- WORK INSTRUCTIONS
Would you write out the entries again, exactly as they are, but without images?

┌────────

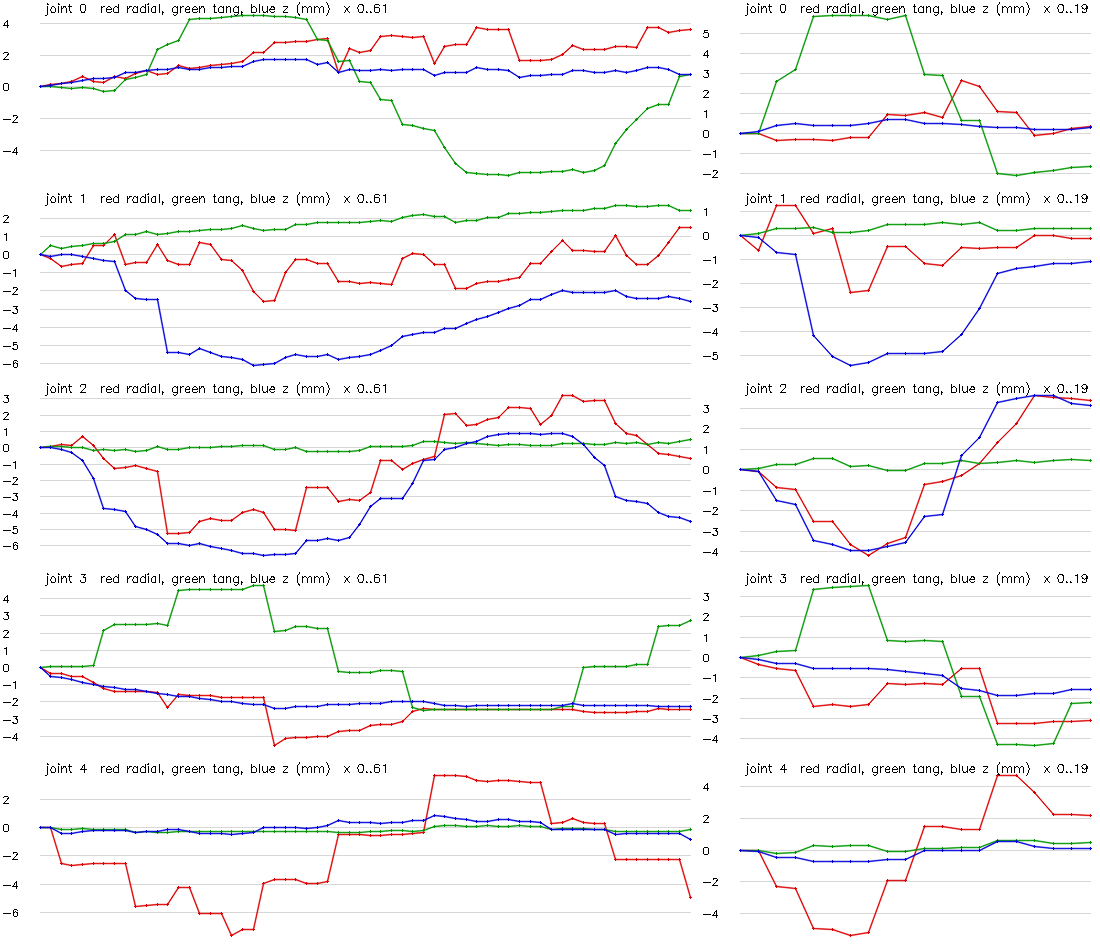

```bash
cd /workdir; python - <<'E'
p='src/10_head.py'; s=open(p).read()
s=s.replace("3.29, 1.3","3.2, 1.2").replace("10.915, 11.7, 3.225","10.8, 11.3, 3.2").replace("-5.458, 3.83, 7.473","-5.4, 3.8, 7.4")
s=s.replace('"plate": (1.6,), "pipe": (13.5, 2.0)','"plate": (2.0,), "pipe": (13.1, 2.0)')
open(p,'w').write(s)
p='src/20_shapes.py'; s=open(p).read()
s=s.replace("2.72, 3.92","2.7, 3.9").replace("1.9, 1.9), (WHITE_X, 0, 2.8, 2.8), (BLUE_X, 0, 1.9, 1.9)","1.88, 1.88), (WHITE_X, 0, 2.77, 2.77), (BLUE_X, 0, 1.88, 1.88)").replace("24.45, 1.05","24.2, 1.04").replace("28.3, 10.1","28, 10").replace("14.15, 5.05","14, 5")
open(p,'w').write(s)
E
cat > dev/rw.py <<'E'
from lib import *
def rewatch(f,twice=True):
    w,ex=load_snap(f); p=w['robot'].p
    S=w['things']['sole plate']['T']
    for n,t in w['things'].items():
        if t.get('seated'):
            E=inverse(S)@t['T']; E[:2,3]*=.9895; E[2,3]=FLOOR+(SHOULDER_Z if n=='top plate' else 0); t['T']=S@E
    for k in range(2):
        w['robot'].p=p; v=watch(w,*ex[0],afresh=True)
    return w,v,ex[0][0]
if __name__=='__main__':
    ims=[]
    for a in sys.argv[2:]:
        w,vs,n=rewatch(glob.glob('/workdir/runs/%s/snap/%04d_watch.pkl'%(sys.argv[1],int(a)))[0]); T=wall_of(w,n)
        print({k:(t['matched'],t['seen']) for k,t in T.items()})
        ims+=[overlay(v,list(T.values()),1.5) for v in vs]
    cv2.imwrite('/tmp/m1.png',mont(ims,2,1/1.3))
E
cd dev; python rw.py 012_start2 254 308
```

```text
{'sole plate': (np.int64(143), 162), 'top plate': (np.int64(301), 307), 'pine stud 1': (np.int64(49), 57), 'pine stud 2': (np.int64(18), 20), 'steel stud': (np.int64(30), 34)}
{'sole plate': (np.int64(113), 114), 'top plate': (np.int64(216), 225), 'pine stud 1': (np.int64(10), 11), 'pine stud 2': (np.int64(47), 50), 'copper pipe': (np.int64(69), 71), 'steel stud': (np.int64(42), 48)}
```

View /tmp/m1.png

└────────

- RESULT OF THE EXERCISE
```bash
cd /workdir; python - <<'E'
p='src/10_head.py'; s=open(p).read()
s=s.replace("3.29, 1.3","3.2, 1.2").replace("10.915, 11.7, 3.225","10.8, 11.3, 3.2").replace("-5.458, 3.83, 7.473","-5.4, 3.8, 7.4")
s=s.replace('"plate": (1.6,), "pipe": (13.5, 2.0)','"plate": (2.0,), "pipe": (13.1, 2.0)')
open(p,'w').write(s)
p='src/20_shapes.py'; s=open(p).read()
s=s.replace("2.72, 3.92","2.7, 3.9").replace("1.9, 1.9), (WHITE_X, 0, 2.8, 2.8), (BLUE_X, 0, 1.9, 1.9)","1.88, 1.88), (WHITE_X, 0, 2.77, 2.77), (BLUE_X, 0, 1.88, 1.88)").replace("24.45, 1.05","24.2, 1.04").replace("28.3, 10.1","28, 10").replace("14.15, 5.05","14, 5")
open(p,'w').write(s)
E
cat > dev/rw.py <<'E'
from lib import *
def rewatch(f,twice=True):
    w,ex=load_snap(f); p=w['robot'].p
    S=w['things']['sole plate']['T']
    for n,t in w['things'].items():
        if t.get('seated'):
            E=inverse(S)@t['T']; E[:2,3]*=.9895; E[2,3]=FLOOR+(SHOULDER_Z if n=='top plate' else 0); t['T']=S@E
    for k in range(2):
        w['robot'].p=p; v=watch(w,*ex[0],afresh=True)
    return w,v,ex[0][0]
if __name__=='__main__':
    ims=[]
    for a in sys.argv[2:]:
        w,vs,n=rewatch(glob.glob('/workdir/runs/%s/snap/%04d_watch.pkl'%(sys.argv[1],int(a)))[0]); T=wall_of(w,n)
        print({k:(t['matched'],t['seen']) for k,t in T.items()})
        ims+=[overlay(v,list(T.values()),1.5) for v in vs]
    cv2.imwrite('/tmp/m1.png',mont(ims,2,1/1.3))
E
cd dev; python rw.py 012_start2 254 308
```

```text
{'sole plate': (np.int64(143), 162), 'top plate': (np.int64(301), 307), 'pine stud 1': (np.int64(49), 57), 'pine stud 2': (np.int64(18), 20), 'steel stud': (np.int64(30), 34)}
{'sole plate': (np.int64(113), 114), 'top plate': (np.int64(216), 225), 'pine stud 1': (np.int64(10), 11), 'pine stud 2': (np.int64(47), 50), 'copper pipe': (np.int64(69), 71), 'steel stud': (np.int64(42), 48)}
```

View /tmp/m1.png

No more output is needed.